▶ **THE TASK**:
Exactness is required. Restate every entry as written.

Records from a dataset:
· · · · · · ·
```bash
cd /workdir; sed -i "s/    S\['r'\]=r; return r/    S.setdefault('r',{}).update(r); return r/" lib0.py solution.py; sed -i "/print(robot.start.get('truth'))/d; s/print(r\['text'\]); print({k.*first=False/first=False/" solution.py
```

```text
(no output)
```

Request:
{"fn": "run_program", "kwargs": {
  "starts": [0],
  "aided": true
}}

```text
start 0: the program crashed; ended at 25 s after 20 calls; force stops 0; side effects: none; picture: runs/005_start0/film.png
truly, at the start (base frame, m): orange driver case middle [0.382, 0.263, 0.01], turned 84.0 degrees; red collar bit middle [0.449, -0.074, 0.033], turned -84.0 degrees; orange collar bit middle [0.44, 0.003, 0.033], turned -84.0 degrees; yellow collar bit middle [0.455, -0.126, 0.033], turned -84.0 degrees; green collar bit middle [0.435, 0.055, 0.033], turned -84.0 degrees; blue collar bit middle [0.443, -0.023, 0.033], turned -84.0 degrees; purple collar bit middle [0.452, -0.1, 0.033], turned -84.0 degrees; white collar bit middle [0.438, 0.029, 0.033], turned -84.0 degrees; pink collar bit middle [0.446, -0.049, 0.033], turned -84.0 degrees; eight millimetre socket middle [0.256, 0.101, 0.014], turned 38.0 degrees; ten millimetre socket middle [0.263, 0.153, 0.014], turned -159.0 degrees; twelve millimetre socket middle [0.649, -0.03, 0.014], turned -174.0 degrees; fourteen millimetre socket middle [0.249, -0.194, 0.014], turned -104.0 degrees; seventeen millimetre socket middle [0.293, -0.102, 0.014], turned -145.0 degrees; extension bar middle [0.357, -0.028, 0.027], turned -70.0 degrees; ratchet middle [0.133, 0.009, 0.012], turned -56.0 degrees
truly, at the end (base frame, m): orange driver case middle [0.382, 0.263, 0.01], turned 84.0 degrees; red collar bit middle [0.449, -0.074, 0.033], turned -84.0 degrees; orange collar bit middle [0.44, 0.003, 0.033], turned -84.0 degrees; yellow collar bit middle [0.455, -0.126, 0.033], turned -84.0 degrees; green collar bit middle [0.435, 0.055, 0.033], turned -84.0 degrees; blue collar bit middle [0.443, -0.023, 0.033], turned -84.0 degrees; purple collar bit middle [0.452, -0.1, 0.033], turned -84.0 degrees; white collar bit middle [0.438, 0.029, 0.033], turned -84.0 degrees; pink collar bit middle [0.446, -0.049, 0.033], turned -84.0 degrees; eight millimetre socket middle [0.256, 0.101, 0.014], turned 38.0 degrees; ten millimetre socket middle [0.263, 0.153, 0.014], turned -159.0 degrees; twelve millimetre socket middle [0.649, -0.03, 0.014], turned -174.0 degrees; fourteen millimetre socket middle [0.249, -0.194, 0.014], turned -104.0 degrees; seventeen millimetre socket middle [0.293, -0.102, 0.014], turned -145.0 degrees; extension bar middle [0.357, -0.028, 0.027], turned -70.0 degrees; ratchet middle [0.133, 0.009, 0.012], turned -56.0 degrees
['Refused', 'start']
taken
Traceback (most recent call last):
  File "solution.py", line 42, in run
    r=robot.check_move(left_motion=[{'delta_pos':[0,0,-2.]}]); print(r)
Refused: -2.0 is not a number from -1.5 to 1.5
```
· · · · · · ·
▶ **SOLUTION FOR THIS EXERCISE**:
```bash
cd /workdir; sed -i "s/    S\['r'\]=r; return r/    S.setdefault('r',{}).update(r); return r/" lib0.py solution.py; sed -i "/print(robot.start.get('truth'))/d; s/print(r\['text'\]); print({k.*first=False/first=False/" solution.py
```

```text
(no output)
```

Request:
{"fn": "run_program", "kwargs": {
  "starts": [0],
  "aided": true
}}

```text
start 0: the program crashed; ended at 25 s after 20 calls; force stops 0; side effects: none; picture: runs/005_start0/film.png
truly, at the start (base frame, m): orange driver case middle [0.382, 0.263, 0.01], turned 84.0 degrees; red collar bit middle [0.449, -0.074, 0.033], turned -84.0 degrees; orange collar bit middle [0.44, 0.003, 0.033], turned -84.0 degrees; yellow collar bit middle [0.455, -0.126, 0.033], turned -84.0 degrees; green collar bit middle [0.435, 0.055, 0.033], turned -84.0 degrees; blue collar bit middle [0.443, -0.023, 0.033], turned -84.0 degrees; purple collar bit middle [0.452, -0.1, 0.033], turned -84.0 degrees; white collar bit middle [0.438, 0.029, 0.033], turned -84.0 degrees; pink collar bit middle [0.446, -0.049, 0.033], turned -84.0 degrees; eight millimetre socket middle [0.256, 0.101, 0.014], turned 38.0 degrees; ten millimetre socket middle [0.263, 0.153, 0.014], turned -159.0 degrees; twelve millimetre socket middle [0.649, -0.03, 0.014], turned -174.0 degrees; fourteen millimetre socket middle [0.249, -0.194, 0.014], turned -104.0 degrees; seventeen millimetre socket middle [0.293, -0.102, 0.014], turned -145.0 degrees; extension bar middle [0.357, -0.028, 0.027], turned -70.0 degrees; ratchet middle [0.133, 0.009, 0.012], turned -56.0 degrees
truly, at the end (base frame, m): orange driver case middle [0.382, 0.263, 0.01], turned 84.0 degrees; red collar bit middle [0.449, -0.074, 0.033], turned -84.0 degrees; orange collar bit middle [0.44, 0.003, 0.033], turned -84.0 degrees; yellow collar bit middle [0.455, -0.126, 0.033], turned -84.0 degrees; green collar bit middle [0.435, 0.055, 0.033], turned -84.0 degrees; blue collar bit middle [0.443, -0.023, 0.033], turned -84.0 degrees; purple collar bit middle [0.452, -0.1, 0.033], turned -84.0 degrees; white collar bit middle [0.438, 0.029, 0.033], turned -84.0 degrees; pink collar bit middle [0.446, -0.049, 0.033], turned -84.0 degrees; eight millimetre socket middle [0.256, 0.101, 0.014], turned 38.0 degrees; ten millimetre socket middle [0.263, 0.153, 0.014], turned -159.0 degrees; twelve millimetre socket middle [0.649, -0.03, 0.014], turned -174.0 degrees; fourteen millimetre socket middle [0.249, -0.194, 0.014], turned -104.0 degrees; seventeen millimetre socket middle [0.293, -0.102, 0.014], turned -145.0 degrees; extension bar middle [0.357, -0.028, 0.027], turned -70.0 degrees; ratchet middle [0.133, 0.009, 0.012], turned -56.0 degrees
['Refused', 'start']
taken
Traceback (most recent call last):
  File "solution.py", line 42, in run
    r=robot.check_move(left_motion=[{'delta_pos':[0,0,-2.]}]); print(r)
Refused: -2.0 is not a number from -1.5 to 1.5
```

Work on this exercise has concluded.